On a beau le savoir par coeur et à coeur ouvert, mais il est toujours étonnant de se réapercevoir que le temps passe au gré de ses humeurs qui sont généralement les vôtres – à ne pas confondre avec des humeurs votives ou volubiles – d’où le réa qui est parfois une réaction à l’aperçu. Tiens, par exemple je viens de m’apercevoir que vient de passer le deuxième anniversaire de ma mort – si l’on peut compter les anniversaires par mois – alors que j’ai tantôt l’impression d’avoir ressuscité hier, mais parfois que j’étais mort il y a une éternité, une toute petite éternité, mais qui paraît éternité néanmoins. Si je compte encore assez bien sur mes doigts, je viens aussi d’entrapercevoir que j’ai réouvert les yeux, ou ressurectionné pour de bon le jour anniversaire de la naissance du titi jésus – ce qui pourrait m’ouvrir des perspectives si je croyais aux opérations du saint esprit, et non tout bêtement que deux et deux font parfois quatre lorsqu’ils ne font pas cinq. D’ailleurs, mais sans le moindre rapport, je préfère le mot « ressuresction » au traditionnel « ressuscité » ; même si le second fait fureur dans les églises, le premier a le mérite de vous faire passer pour un intellectuel dans les salons mondains où l’on vous prend pour un cancre si vous dites que vous ressuscitâtes le jour de noël et pour un sacré corniaud si vous affirmez comme l’écrit votre médecin que vous avez été « compliqué par un arrêt cardiaque ressuscitable », ce qui est en effet crétin, un arrêt étant un arrêt, surtout lorsqu’il est cardiaque et que seules certaines élites de droite – et généralement ecclésiastiques ont le privilège de pouvoir ressusciter sous forme de saints, de sauveurs, voire parfois de saints sauveurs. J’aime bien aussi le mot « aperçu » qui permet d’à peu près tout dire sans jamais l’avoir vu, vous faisant passer pour un membre bien pensant d’une élite de gauche.

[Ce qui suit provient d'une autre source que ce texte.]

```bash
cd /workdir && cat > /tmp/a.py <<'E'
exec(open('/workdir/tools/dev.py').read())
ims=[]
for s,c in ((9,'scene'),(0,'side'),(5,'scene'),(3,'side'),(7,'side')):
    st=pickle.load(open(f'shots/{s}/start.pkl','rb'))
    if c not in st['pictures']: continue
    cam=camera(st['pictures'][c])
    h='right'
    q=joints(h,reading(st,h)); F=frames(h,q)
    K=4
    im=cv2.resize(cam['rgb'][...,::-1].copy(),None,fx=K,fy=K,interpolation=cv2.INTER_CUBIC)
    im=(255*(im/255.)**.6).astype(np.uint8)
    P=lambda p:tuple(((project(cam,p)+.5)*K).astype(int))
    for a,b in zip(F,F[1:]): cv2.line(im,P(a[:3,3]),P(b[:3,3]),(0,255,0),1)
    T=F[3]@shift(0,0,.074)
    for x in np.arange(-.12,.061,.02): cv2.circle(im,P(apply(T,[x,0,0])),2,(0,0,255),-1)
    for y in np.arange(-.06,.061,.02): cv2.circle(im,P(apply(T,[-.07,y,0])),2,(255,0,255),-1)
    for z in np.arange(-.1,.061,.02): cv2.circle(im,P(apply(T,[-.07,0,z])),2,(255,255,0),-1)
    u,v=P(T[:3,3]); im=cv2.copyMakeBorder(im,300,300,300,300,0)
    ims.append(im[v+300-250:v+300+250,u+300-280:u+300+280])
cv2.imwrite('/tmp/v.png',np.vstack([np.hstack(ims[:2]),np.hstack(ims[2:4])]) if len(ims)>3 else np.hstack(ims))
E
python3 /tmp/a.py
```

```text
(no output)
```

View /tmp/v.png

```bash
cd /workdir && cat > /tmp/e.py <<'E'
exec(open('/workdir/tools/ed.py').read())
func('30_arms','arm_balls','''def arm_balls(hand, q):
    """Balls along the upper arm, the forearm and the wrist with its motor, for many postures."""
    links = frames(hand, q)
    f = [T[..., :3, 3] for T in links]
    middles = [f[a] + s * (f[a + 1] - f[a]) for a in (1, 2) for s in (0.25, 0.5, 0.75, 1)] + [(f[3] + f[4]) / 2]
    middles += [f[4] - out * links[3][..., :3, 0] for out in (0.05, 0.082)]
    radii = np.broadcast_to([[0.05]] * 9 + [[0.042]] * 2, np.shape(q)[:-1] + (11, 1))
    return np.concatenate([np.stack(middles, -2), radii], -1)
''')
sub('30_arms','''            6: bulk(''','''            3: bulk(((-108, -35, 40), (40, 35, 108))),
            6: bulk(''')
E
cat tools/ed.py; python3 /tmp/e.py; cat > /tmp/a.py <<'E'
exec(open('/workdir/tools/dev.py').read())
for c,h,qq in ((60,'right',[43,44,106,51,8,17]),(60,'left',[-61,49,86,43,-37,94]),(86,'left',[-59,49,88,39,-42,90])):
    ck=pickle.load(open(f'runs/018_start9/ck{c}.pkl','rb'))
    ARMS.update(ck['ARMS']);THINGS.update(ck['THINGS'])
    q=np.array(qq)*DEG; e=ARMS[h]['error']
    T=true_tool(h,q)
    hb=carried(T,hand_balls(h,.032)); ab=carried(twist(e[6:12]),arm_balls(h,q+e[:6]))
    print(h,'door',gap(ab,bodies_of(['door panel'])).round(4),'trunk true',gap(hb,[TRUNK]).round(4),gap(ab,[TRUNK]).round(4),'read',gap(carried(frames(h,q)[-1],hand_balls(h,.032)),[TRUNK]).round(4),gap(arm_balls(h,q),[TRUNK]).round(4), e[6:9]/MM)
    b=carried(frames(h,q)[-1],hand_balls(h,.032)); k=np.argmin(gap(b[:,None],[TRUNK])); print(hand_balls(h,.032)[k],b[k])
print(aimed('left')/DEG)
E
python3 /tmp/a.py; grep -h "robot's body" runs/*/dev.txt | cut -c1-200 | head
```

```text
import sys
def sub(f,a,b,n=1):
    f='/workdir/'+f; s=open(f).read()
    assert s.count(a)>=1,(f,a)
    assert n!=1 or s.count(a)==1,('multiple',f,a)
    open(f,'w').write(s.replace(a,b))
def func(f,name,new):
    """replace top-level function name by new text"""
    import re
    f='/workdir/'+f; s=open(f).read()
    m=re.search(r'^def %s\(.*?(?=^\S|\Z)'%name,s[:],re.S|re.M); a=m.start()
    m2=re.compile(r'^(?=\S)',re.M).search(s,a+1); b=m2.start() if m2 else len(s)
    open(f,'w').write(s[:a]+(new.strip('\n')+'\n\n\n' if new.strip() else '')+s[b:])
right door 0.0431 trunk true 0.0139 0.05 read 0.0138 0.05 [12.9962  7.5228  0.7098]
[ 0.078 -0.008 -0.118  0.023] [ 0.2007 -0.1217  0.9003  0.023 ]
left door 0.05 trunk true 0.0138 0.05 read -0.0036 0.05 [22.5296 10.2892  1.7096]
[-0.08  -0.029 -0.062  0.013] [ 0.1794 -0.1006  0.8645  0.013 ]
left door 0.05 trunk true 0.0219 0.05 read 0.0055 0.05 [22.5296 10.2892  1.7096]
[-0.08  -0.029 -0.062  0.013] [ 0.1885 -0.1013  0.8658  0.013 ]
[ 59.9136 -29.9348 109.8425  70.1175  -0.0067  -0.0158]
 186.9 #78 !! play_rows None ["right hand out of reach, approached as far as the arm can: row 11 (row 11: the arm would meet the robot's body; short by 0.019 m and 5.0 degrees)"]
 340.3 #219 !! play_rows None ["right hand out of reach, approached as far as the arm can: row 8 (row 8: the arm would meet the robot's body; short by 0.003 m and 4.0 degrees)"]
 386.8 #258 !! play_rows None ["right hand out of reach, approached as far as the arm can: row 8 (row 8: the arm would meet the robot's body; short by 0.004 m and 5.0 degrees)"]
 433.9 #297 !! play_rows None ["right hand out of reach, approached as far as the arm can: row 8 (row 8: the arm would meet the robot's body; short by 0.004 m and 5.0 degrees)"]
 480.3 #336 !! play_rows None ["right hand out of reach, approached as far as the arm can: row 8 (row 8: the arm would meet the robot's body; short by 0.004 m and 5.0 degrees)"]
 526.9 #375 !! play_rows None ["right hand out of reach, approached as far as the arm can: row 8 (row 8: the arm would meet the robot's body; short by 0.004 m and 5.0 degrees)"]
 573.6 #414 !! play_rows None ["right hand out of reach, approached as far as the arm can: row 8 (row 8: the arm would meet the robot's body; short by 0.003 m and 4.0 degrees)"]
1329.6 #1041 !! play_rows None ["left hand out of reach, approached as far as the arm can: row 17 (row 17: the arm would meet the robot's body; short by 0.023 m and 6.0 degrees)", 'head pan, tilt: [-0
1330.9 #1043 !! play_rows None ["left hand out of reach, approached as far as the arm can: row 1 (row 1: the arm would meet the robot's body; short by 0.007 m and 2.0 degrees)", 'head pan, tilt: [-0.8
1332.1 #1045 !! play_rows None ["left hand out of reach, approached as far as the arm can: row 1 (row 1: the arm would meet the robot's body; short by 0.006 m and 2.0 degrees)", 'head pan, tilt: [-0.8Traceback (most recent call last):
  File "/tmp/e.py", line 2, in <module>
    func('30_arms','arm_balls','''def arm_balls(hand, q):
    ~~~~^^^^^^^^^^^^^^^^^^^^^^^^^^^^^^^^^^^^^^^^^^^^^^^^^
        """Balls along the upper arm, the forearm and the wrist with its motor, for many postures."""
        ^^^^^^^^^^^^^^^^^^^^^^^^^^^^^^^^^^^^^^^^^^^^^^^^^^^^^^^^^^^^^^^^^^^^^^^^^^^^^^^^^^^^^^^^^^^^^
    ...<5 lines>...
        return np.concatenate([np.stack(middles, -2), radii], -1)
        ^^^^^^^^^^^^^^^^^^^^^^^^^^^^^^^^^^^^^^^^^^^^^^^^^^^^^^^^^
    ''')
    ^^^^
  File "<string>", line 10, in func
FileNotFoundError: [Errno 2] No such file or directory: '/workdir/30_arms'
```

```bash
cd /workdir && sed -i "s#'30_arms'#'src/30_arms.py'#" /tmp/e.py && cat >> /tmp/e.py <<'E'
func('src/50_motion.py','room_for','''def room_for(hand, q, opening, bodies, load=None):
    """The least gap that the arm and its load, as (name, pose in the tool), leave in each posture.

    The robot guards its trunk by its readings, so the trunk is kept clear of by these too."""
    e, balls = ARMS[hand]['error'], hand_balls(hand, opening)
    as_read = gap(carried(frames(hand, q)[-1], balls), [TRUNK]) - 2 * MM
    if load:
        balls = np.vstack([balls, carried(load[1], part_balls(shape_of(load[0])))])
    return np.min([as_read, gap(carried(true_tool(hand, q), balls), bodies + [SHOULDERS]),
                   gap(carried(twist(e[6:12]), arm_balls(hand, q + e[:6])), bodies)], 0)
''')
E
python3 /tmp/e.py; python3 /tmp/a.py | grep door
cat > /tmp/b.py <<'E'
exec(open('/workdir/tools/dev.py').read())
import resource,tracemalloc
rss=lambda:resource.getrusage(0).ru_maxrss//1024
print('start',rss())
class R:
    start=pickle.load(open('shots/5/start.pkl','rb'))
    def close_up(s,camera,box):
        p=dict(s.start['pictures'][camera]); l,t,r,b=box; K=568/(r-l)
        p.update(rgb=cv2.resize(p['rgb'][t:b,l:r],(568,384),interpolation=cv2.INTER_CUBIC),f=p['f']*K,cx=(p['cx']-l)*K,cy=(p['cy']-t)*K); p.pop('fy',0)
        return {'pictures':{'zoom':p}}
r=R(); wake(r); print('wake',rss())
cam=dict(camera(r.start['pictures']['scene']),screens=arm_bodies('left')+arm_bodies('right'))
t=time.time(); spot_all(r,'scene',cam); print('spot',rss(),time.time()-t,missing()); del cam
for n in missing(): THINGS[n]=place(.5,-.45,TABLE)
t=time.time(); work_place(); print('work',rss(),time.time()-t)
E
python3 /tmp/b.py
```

Mais cessons ces digressions sur le non sens du temps qui passe et où qu’il va je vais ou ne vais pas, tout dépend du point de vue duquel on le voit passer. J’en entends en effet qui murmurent qu’ils nous emmerdre avec ses histoires de petit mort de rien du tout puisque ressuscitable justement. Pendant le mois qu’il a mis à plus ou moins ressusciter, on fêtait au champagne rosé et de chansonnette à l’eau de javel le premier anniversaire – qui lui se compte en années – du sauvage assassinat des Charlie hebdo, des bombes meurtrières pétaient sans chanson un peu partout de par le monde, faisant, elles, des morts éternels pour de bon, ce qui permettait de ne pas penser qu’un génocide tachait le Burundi de flaques de sang, et j’en passe. Alors sa petite mort de pas grand’chose, c’est pas pour médire, mais on s’en tape !
Certes, mais si comme tout un chacun je me place de mon point de vue pour regarder le temps passer, je suis bien loin de m’en taper.
Evidemment, c’est somme toute assez confortable de mourir pendant son sommeil. On ne sent rien, ce qui évite la déception de s’apercevoir que lorsqu’on est mort, il n’ a rien – si toutefois l’on ressuscite, bien sûr, à moins d’avoir été toute sa vie un indécrottable croyant, et que vous comprenez enfin que votre dieu et peau de balle, c’est kif-kif. Là, vous risquez de tomber de haut, sauf si vous êtes assis, et d’en remourir de déséspérence.
Tiens, mourir en dormant, c’est nettement mieux que de tomber d’une échelle de six mètres, et de claquer dans d’atroces douleurs après vous êtes cassé les trois jambes et qu’un pieux venu don ne sait où, mais posé là comme si fait exprès vous transperce la rate et la fend de rire en attenant que les pompiers n’arrivent que trop tard, ou, mieux, qu’ils arrivent juste assez vite pour que vous creviez devant la porte des urgences. C’est beaucoup mieux aussi que de mourir écrasé dans une bagnole et pissant le sang et les os en attendant que les pompiers… Et je ne vous parle pas lorsque vous mourez la gorge tranchée par un plaisantin armé d’un couteau, que ouille ! Même si c’est plus rapide, ça doit faire fichtrement mal aussi.
Bien alors, de quoi qu’il se plaint le ressuscité, il va jouer les jésus préchit-préchant la bonne parole que quitte à mourir pour rien, il vaut mieux crever en dormant plutôt que baignant dans son sang.
« Non, c’était juste pour dire comme ça ! » qu’elle me souffle la cigale s’approchant de l’infinie sagesse.